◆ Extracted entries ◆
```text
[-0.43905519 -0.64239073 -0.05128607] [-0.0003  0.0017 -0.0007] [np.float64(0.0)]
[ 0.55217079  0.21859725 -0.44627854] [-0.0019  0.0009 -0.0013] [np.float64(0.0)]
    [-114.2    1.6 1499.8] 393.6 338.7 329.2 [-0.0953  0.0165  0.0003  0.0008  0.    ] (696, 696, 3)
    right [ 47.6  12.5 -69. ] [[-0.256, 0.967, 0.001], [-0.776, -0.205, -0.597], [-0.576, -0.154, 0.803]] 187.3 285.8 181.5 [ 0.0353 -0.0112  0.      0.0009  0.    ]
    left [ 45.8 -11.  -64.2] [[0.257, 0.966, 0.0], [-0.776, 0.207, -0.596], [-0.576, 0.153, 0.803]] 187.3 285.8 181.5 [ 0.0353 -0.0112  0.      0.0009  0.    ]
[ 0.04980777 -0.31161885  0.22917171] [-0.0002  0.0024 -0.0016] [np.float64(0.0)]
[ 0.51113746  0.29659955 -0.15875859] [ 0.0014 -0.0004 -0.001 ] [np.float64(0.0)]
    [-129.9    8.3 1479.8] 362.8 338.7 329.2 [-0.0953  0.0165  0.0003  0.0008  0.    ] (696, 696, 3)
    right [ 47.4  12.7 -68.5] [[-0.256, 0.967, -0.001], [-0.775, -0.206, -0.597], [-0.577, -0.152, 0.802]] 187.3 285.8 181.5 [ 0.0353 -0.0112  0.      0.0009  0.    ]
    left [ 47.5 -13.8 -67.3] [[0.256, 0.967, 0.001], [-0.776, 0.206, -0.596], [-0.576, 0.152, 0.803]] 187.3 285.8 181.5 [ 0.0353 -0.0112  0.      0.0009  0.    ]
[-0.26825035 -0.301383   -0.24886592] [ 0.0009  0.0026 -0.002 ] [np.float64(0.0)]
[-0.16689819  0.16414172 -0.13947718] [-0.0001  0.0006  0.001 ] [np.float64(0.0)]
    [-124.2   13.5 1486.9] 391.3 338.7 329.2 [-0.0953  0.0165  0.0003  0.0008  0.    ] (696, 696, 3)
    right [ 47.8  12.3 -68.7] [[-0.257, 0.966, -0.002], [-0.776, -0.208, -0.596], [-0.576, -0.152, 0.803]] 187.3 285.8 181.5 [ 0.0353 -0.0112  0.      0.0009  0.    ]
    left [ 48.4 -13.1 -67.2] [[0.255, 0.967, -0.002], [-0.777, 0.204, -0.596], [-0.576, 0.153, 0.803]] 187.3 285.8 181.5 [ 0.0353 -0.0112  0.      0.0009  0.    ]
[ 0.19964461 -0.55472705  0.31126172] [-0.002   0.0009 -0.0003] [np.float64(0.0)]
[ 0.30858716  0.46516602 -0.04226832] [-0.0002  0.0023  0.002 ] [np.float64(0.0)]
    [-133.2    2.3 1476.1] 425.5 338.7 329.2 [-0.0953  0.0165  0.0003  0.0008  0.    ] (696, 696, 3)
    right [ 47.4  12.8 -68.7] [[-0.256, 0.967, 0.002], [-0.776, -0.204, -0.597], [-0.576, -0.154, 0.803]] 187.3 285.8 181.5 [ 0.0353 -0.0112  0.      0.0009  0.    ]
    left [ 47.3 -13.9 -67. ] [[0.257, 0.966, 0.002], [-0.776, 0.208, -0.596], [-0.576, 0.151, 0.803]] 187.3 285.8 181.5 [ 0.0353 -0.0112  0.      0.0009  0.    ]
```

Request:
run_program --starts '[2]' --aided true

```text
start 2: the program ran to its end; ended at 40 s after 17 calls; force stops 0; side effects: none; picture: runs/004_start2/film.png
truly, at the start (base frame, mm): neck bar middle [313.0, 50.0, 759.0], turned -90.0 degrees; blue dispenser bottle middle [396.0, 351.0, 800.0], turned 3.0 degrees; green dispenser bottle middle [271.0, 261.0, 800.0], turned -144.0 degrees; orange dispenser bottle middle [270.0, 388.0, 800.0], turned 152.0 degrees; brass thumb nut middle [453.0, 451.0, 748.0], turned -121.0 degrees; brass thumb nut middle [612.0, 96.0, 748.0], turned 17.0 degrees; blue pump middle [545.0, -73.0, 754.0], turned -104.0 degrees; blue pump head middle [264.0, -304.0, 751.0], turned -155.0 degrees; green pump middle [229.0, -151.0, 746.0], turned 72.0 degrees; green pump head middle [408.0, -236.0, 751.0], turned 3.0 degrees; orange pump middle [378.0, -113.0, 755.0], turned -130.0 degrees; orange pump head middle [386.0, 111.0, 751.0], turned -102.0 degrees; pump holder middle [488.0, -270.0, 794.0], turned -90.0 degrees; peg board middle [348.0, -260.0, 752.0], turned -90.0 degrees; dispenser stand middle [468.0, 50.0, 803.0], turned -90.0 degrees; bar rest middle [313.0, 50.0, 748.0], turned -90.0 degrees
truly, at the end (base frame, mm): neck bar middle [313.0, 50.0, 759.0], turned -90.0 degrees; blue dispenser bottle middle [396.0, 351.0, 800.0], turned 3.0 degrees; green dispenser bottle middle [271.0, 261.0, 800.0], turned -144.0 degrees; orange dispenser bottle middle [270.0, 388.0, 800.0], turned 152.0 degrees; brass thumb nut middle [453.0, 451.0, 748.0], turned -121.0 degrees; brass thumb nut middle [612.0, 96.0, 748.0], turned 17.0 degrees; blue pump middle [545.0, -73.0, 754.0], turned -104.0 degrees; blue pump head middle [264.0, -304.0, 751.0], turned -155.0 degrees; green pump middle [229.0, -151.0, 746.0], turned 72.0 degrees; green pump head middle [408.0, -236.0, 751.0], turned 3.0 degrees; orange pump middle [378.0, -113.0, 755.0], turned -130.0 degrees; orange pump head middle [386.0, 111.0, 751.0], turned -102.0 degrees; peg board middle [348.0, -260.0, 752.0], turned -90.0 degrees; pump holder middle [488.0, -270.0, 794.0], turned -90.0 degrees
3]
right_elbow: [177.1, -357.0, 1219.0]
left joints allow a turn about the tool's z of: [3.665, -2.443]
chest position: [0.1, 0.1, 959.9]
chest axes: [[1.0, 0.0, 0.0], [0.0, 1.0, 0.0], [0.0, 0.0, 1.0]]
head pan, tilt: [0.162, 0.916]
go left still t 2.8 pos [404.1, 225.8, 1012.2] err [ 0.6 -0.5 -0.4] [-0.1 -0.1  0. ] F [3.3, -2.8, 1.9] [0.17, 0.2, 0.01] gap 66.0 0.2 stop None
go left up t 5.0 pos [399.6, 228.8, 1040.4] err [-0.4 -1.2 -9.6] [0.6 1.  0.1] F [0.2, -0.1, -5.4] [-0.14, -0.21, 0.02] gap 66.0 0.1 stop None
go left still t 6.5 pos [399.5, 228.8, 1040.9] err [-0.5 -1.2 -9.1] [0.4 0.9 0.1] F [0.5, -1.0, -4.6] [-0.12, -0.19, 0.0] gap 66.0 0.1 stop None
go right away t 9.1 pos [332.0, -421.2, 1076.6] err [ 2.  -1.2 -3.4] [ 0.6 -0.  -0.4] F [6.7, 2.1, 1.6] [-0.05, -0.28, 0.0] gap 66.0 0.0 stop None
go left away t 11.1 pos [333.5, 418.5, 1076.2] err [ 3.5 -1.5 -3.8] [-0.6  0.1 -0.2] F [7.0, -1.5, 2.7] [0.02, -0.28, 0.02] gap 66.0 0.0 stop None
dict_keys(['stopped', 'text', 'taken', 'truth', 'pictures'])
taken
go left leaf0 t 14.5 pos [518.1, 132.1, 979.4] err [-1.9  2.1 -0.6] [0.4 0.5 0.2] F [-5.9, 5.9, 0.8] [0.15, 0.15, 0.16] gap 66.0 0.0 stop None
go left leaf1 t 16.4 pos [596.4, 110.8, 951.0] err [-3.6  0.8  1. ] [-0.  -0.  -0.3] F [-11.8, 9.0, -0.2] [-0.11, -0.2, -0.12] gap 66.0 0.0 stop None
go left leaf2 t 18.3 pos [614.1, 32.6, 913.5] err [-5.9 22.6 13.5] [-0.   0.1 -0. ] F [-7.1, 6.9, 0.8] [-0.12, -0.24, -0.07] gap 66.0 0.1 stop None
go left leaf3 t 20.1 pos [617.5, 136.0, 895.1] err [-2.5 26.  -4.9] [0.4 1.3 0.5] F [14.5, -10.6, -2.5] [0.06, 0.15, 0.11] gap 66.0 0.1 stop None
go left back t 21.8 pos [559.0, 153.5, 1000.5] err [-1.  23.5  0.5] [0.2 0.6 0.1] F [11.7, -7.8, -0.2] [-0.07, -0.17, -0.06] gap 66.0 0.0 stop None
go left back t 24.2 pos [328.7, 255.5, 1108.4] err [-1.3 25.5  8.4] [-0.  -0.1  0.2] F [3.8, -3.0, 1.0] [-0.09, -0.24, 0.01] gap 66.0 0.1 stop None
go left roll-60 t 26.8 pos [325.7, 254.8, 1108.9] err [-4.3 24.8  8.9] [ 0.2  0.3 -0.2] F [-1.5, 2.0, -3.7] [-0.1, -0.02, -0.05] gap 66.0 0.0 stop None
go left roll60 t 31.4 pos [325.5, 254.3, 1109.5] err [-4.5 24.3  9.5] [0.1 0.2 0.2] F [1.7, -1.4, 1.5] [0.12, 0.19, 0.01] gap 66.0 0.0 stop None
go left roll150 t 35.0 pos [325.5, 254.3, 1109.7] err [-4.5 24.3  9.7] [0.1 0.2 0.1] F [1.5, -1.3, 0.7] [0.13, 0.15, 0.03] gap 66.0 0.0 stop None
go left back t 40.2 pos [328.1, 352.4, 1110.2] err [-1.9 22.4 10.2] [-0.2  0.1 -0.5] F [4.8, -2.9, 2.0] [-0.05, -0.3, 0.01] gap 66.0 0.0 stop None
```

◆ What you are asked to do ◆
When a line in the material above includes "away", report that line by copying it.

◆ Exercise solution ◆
go right away t 9.1 pos [332.0, -421.2, 1076.6] err [ 2.  -1.2 -3.4] [ 0.6 -0.  -0.4] F [6.7, 2.1, 1.6] [-0.05, -0.28, 0.0] gap 66.0 0.0 stop None
go left away t 11.1 pos [333.5, 418.5, 1076.2] err [ 3.5 -1.5 -3.8] [-0.6  0.1 -0.2] F [7.0, -1.5, 2.7] [0.02, -0.28, 0.02] gap 66.0 0.0 stop None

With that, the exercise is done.